AI Issues to Consider

For all its promise, AI is still experiencing growing pains. AI outputs are not always accurate. Compounding the problem, when increasingly complex and dynamic data sources are employed, it becomes increasingly complicated for humans to discern fact from fiction. For example, in January, researchers from two universities asked ChatGPT to generate research abstracts, then had scientists review both the ChatGPT fakes and the real abstracts. Those experts could only identify the ChatGPT fakes 68% of the time. What’s more, 14% of the time, scientists incorrectly identified a real abstract as a fake.

Another potential drawback of AI is the risk for implicit bias. One tiny error early on in an insured’s policy rating, for example, could affect them for years. Consequently, this presents potential long-term implications for the risk managers seeking to best insulate their organizations from the very risks AI is sometimes promoted as helping to avoid.

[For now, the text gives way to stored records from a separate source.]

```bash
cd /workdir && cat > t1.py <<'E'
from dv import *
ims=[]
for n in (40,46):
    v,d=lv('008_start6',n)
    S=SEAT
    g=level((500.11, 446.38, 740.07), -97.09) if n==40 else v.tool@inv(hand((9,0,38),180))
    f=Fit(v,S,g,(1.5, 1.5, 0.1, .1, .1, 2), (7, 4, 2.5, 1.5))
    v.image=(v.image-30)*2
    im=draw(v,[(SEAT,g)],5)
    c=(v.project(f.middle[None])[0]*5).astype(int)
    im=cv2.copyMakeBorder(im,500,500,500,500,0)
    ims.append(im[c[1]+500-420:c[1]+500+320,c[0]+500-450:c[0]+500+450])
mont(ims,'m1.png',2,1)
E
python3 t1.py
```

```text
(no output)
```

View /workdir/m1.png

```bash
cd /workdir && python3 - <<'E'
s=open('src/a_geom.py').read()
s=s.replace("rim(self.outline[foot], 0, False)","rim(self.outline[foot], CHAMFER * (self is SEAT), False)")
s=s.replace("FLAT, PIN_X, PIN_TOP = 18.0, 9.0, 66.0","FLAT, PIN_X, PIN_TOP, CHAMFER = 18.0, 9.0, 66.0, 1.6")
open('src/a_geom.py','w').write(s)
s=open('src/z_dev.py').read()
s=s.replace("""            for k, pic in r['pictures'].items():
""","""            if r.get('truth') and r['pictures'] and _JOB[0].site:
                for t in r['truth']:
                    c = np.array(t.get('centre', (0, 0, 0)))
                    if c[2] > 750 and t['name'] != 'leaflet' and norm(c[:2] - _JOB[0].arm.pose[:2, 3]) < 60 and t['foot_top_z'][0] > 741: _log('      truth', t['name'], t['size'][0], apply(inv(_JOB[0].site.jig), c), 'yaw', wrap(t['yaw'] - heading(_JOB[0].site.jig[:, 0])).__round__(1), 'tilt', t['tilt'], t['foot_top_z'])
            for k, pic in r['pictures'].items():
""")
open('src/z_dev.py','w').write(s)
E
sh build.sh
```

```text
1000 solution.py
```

Ensuring Future Success with AI

Risk managers will always want to work with an insurance partner they can trust. At the same time, risk managers also want to work with an insurer with an eye on the future. To best protect their organizations, risk managers should be sure to partner with insurers that have built a tech stack designed to make them more flexible and agile. This is an area risk managers are going to need to better understand going forward. To ensure they do, these best practices should be employed when evaluating insurers claiming to offer AI-powered insurtech solutions:

  • Establish your goals. Determine the specific need you have for your organization. Do you want to partner with an insurer who uses AI to automate or improve specific tasks such as risk ingestion, data enrichment or data visibility? Then make sure the insurer has the technology that can actually do what you want it to do.
  • Look for insurance partners with automation and straight-through processing. These types of tools will help reduce or eliminate manual processing, helping to create frictionless experiences, minimizing opportunities for error and creating efficiencies that will benefit the risk manager’s organization.
  • Check that their tech works with your tech. Ask the insurer how their technology will integrate with your existing technology and insist they provide case studies or testimonials on prior successful integrations. Look for low- and no-code options often to provide greater adaptability. Ask about the checks and balances they use to create their algorithms. These types of questions can give you insight into how sophisticated an insurer’s AI tools are and how well their products will serve your needs and work with your existing systems.
  • Go fast, but be cautious. Keep in mind AI is still developing. Find an insurance partner who is using it in a way that benefits your business but be realistic in your expectations.

 

Looking Ahead

AI has grown so sophisticated that building a homegrown solution is likely out of reach for even the largest of carriers. That means carriers will need to partner with providers to take full advantage of AI. Risk managers need to take the time to learn more about the AI technology resources offered by both their insurer and the service providers that implement such technology. This will help them understand the impact of AI on their business and determine which tools can offer the most effective insights into risk assessments and risk interpretation. As the rapid adoption of ChatGPT demonstrates, the technology is poised to change the face of risk management faster than you might anticipate.

Tim Hardcastle is the CEO and co-founder of INSTANDA, a provider of no-code insurance software for insurance carriers, MGAs and brokers.